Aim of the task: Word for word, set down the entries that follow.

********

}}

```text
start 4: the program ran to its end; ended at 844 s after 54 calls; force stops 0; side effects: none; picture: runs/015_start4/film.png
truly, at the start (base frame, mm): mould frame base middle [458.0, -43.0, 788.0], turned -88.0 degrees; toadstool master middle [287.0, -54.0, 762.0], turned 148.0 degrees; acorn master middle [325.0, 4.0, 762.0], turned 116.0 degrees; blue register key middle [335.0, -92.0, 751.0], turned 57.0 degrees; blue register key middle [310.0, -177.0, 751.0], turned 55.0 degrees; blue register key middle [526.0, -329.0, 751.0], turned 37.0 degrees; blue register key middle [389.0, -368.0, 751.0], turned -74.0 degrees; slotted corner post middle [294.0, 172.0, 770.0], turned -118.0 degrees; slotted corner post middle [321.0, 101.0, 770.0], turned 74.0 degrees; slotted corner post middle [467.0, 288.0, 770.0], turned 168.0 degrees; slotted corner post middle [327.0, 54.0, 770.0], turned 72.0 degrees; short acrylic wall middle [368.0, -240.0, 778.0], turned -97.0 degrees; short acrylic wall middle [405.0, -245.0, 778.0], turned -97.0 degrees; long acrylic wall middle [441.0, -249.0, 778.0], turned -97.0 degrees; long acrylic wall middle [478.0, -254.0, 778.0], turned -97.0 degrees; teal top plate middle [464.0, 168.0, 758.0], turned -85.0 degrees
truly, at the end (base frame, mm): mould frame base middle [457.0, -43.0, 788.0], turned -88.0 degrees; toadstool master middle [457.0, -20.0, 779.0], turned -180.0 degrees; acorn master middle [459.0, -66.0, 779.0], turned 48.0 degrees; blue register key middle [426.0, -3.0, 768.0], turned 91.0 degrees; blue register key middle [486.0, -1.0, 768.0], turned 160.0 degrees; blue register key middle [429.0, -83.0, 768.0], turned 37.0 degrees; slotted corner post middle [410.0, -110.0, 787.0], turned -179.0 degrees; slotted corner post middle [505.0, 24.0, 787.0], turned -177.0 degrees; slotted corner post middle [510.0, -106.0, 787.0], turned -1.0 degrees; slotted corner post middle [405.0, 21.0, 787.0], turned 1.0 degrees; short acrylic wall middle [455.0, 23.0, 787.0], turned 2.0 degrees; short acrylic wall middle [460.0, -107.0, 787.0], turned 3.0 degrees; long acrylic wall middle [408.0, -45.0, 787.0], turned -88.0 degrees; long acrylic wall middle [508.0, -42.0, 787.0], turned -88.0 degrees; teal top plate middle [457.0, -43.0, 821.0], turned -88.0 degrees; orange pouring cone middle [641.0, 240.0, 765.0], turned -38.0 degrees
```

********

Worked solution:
}}

```text
start 4: the program ran to its end; ended at 844 s after 54 calls; force stops 0; side effects: none; picture: runs/015_start4/film.png
truly, at the start (base frame, mm): mould frame base middle [458.0, -43.0, 788.0], turned -88.0 degrees; toadstool master middle [287.0, -54.0, 762.0], turned 148.0 degrees; acorn master middle [325.0, 4.0, 762.0], turned 116.0 degrees; blue register key middle [335.0, -92.0, 751.0], turned 57.0 degrees; blue register key middle [310.0, -177.0, 751.0], turned 55.0 degrees; blue register key middle [526.0, -329.0, 751.0], turned 37.0 degrees; blue register key middle [389.0, -368.0, 751.0], turned -74.0 degrees; slotted corner post middle [294.0, 172.0, 770.0], turned -118.0 degrees; slotted corner post middle [321.0, 101.0, 770.0], turned 74.0 degrees; slotted corner post middle [467.0, 288.0, 770.0], turned 168.0 degrees; slotted corner post middle [327.0, 54.0, 770.0], turned 72.0 degrees; short acrylic wall middle [368.0, -240.0, 778.0], turned -97.0 degrees; short acrylic wall middle [405.0, -245.0, 778.0], turned -97.0 degrees; long acrylic wall middle [441.0, -249.0, 778.0], turned -97.0 degrees; long acrylic wall middle [478.0, -254.0, 778.0], turned -97.0 degrees; teal top plate middle [464.0, 168.0, 758.0], turned -85.0 degrees
truly, at the end (base frame, mm): mould frame base middle [457.0, -43.0, 788.0], turned -88.0 degrees; toadstool master middle [457.0, -20.0, 779.0], turned -180.0 degrees; acorn master middle [459.0, -66.0, 779.0], turned 48.0 degrees; blue register key middle [426.0, -3.0, 768.0], turned 91.0 degrees; blue register key middle [486.0, -1.0, 768.0], turned 160.0 degrees; blue register key middle [429.0, -83.0, 768.0], turned 37.0 degrees; slotted corner post middle [410.0, -110.0, 787.0], turned -179.0 degrees; slotted corner post middle [505.0, 24.0, 787.0], turned -177.0 degrees; slotted corner post middle [510.0, -106.0, 787.0], turned -1.0 degrees; slotted corner post middle [405.0, 21.0, 787.0], turned 1.0 degrees; short acrylic wall middle [455.0, 23.0, 787.0], turned 2.0 degrees; short acrylic wall middle [460.0, -107.0, 787.0], turned 3.0 degrees; long acrylic wall middle [408.0, -45.0, 787.0], turned -88.0 degrees; long acrylic wall middle [508.0, -42.0, 787.0], turned -88.0 degrees; teal top plate middle [457.0, -43.0, 821.0], turned -88.0 degrees; orange pouring cone middle [641.0, 240.0, 765.0], turned -38.0 degrees
```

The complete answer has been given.